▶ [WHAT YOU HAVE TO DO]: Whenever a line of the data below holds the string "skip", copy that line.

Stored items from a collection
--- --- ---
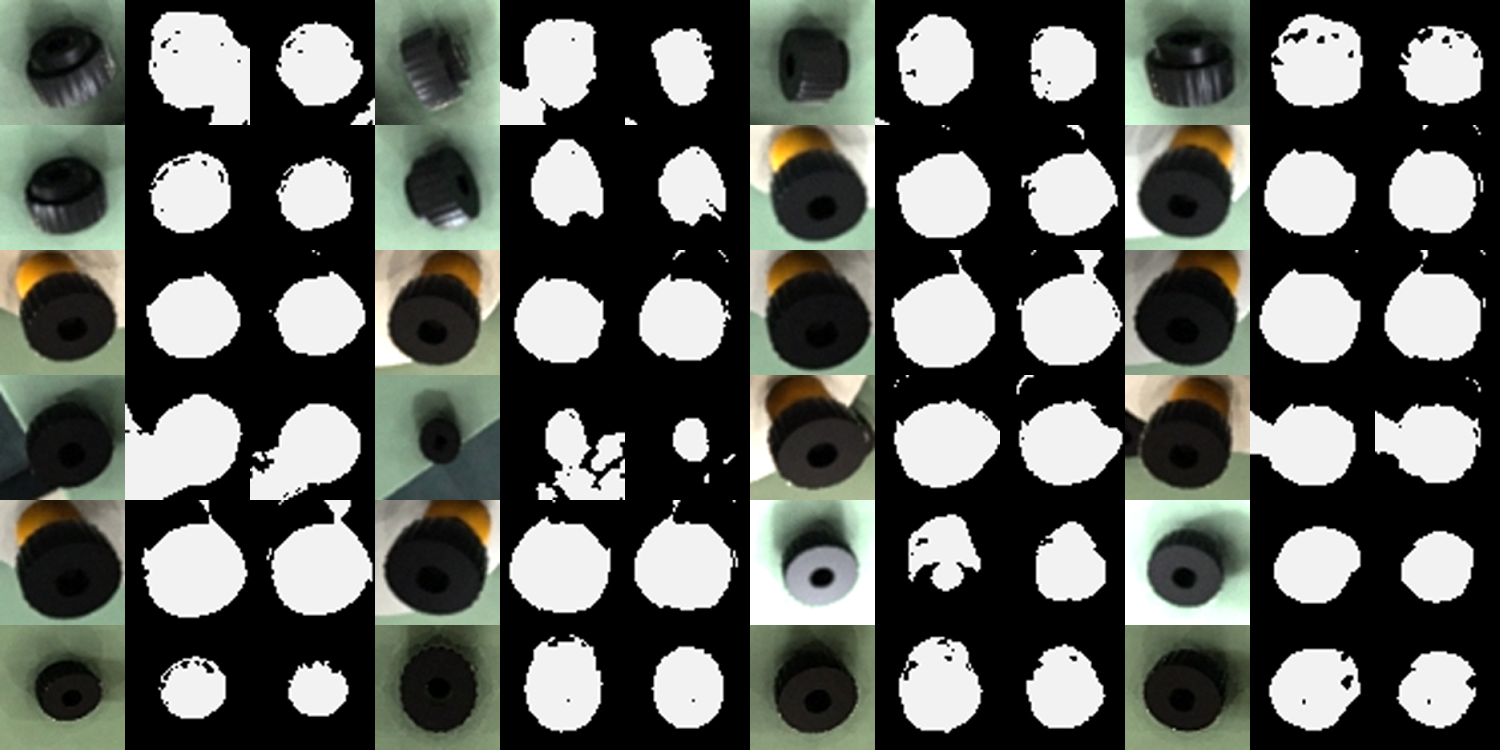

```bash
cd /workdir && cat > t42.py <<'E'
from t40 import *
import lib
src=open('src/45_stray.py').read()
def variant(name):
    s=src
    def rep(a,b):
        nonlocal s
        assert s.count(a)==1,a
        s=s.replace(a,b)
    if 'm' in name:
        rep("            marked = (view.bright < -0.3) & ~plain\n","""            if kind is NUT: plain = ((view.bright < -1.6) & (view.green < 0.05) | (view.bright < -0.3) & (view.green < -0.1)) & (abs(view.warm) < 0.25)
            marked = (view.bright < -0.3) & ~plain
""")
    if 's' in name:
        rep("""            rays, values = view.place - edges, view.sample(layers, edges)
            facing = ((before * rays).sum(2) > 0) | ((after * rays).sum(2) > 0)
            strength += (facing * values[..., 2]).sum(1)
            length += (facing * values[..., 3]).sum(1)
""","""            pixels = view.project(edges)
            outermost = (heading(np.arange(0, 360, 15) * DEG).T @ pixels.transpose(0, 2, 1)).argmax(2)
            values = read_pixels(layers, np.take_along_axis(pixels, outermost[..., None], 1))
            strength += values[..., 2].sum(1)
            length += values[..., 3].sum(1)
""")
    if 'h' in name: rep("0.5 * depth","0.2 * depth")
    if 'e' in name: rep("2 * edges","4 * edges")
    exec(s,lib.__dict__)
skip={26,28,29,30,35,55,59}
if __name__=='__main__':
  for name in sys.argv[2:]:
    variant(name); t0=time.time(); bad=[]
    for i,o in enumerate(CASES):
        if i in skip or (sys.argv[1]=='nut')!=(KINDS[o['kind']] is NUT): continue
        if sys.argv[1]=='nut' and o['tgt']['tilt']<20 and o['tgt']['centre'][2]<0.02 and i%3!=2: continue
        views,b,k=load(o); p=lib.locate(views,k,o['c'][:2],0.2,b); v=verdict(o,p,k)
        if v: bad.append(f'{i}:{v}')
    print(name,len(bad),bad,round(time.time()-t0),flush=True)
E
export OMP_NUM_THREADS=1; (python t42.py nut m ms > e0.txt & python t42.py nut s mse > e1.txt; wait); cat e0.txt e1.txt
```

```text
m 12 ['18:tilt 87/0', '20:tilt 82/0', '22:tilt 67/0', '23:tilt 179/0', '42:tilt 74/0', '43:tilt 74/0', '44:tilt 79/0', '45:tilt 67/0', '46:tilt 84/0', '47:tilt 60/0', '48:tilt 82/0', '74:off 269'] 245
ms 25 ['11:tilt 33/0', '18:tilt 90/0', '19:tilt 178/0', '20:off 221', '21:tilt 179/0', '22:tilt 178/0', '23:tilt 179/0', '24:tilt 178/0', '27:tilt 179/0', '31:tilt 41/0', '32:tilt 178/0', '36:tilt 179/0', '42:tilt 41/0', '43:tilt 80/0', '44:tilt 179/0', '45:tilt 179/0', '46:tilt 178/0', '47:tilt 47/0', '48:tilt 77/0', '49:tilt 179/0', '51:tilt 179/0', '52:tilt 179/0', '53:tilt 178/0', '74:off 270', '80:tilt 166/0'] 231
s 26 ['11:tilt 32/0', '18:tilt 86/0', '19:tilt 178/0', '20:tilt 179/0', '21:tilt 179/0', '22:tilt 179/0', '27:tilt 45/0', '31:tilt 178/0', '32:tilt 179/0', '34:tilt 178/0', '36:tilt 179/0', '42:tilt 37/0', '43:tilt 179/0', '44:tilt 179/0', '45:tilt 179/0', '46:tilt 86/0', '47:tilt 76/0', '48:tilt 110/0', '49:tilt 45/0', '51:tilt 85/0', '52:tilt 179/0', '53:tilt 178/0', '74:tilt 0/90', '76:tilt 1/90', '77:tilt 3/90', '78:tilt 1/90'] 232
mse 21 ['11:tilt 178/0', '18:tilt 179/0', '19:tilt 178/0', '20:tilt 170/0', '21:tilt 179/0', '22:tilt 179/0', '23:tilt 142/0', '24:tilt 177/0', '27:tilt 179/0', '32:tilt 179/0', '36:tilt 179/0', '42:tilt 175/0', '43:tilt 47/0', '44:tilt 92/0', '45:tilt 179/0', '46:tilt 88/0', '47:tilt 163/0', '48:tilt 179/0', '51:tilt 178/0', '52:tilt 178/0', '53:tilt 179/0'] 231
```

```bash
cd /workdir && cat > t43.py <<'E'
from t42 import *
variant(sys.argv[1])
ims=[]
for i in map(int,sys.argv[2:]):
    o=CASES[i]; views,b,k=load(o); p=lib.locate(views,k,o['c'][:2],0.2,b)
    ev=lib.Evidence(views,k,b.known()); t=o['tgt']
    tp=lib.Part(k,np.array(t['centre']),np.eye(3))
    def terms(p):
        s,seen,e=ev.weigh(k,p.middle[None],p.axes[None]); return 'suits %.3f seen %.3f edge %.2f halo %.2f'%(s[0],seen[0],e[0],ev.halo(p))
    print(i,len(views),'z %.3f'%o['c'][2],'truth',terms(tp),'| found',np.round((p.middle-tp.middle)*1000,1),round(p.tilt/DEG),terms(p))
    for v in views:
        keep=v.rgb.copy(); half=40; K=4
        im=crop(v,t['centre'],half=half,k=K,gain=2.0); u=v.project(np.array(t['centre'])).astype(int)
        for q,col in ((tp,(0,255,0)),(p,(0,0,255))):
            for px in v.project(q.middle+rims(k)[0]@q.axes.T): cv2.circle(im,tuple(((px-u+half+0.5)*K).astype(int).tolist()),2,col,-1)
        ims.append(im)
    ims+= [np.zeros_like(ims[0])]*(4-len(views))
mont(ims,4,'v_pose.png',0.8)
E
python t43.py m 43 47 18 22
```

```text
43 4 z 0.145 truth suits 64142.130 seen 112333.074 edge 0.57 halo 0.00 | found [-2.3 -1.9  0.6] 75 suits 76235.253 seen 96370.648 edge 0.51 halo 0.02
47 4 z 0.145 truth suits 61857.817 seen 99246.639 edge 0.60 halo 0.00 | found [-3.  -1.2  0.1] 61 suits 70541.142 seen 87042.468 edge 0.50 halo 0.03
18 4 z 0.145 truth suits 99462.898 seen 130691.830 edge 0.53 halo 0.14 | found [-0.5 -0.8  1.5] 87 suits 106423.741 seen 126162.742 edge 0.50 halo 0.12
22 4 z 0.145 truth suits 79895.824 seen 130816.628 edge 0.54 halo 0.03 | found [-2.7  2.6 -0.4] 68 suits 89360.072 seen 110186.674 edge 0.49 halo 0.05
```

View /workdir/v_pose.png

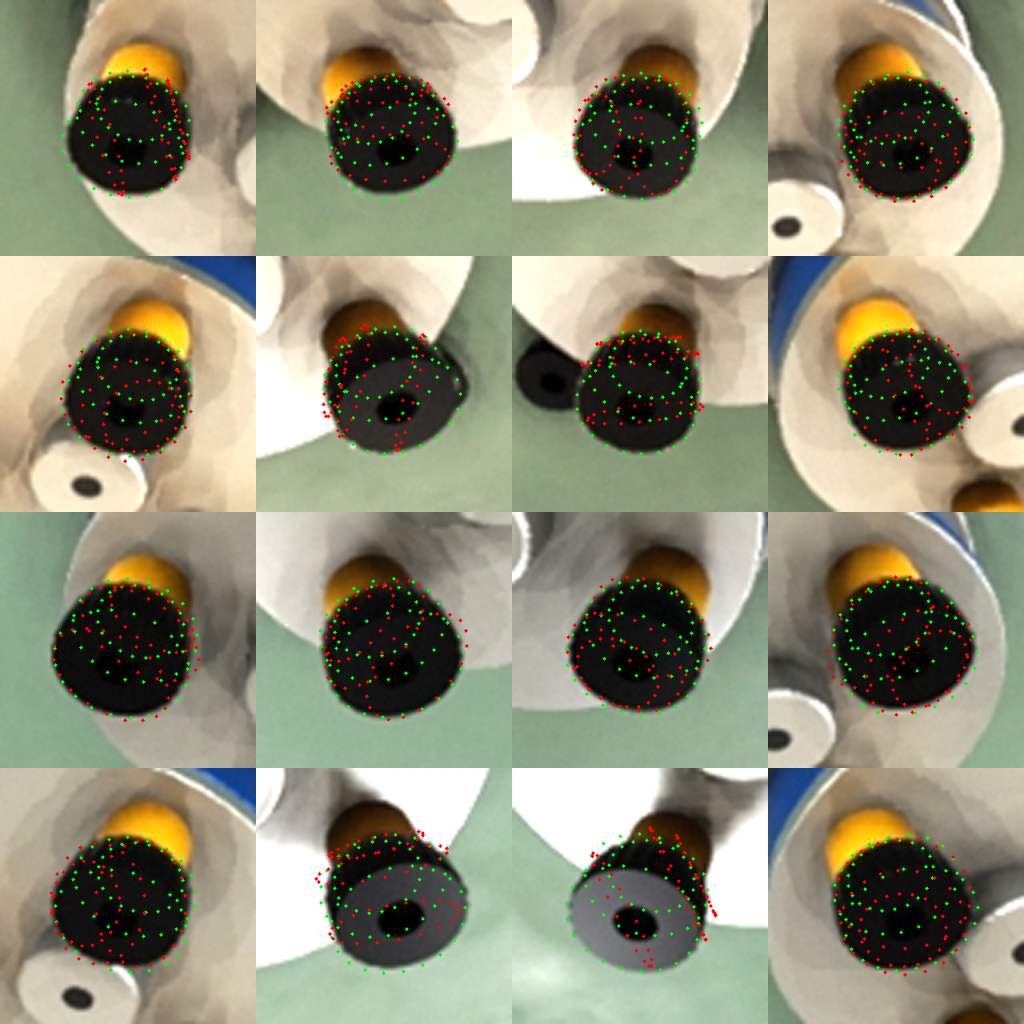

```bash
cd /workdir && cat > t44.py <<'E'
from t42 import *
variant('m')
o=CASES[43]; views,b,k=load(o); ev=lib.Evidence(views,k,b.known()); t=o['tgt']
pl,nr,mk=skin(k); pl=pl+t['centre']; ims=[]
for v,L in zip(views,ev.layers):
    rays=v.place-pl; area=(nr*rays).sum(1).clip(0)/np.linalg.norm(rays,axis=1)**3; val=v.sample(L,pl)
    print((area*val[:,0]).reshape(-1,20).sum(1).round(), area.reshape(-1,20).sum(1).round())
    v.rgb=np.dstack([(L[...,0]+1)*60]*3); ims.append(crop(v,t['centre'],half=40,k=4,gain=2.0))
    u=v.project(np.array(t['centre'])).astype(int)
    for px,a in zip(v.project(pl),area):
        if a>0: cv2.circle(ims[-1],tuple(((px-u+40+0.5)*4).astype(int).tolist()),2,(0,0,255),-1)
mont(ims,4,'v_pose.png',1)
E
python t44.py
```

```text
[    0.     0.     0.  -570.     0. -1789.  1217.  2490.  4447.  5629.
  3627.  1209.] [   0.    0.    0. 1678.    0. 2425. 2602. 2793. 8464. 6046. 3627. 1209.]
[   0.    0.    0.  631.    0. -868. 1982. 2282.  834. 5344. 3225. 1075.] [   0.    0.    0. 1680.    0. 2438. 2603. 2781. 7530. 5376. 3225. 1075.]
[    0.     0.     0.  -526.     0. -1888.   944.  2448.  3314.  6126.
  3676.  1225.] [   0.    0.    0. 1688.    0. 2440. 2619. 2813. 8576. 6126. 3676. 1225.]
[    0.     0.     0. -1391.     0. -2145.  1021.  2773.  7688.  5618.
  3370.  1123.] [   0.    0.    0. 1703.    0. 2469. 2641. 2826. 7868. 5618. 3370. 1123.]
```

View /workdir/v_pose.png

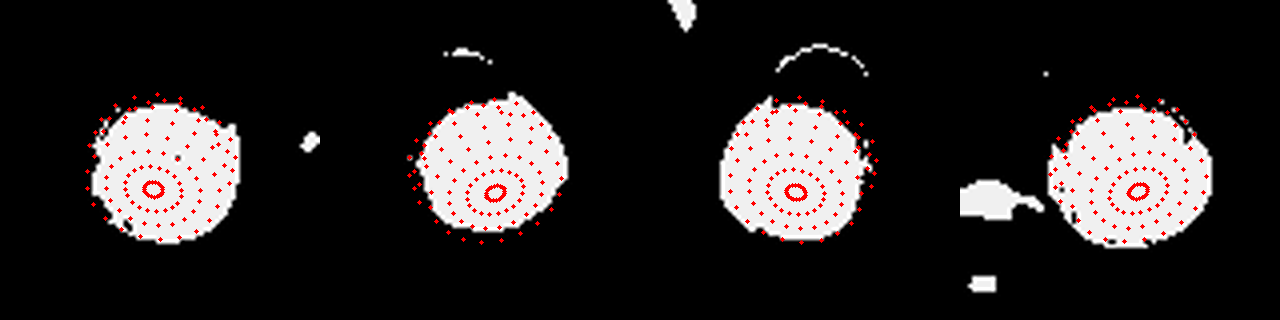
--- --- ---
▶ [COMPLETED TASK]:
skip={26,28,29,30,35,55,59}
        if i in skip or (sys.argv[1]=='nut')!=(KINDS[o['kind']] is NUT): continue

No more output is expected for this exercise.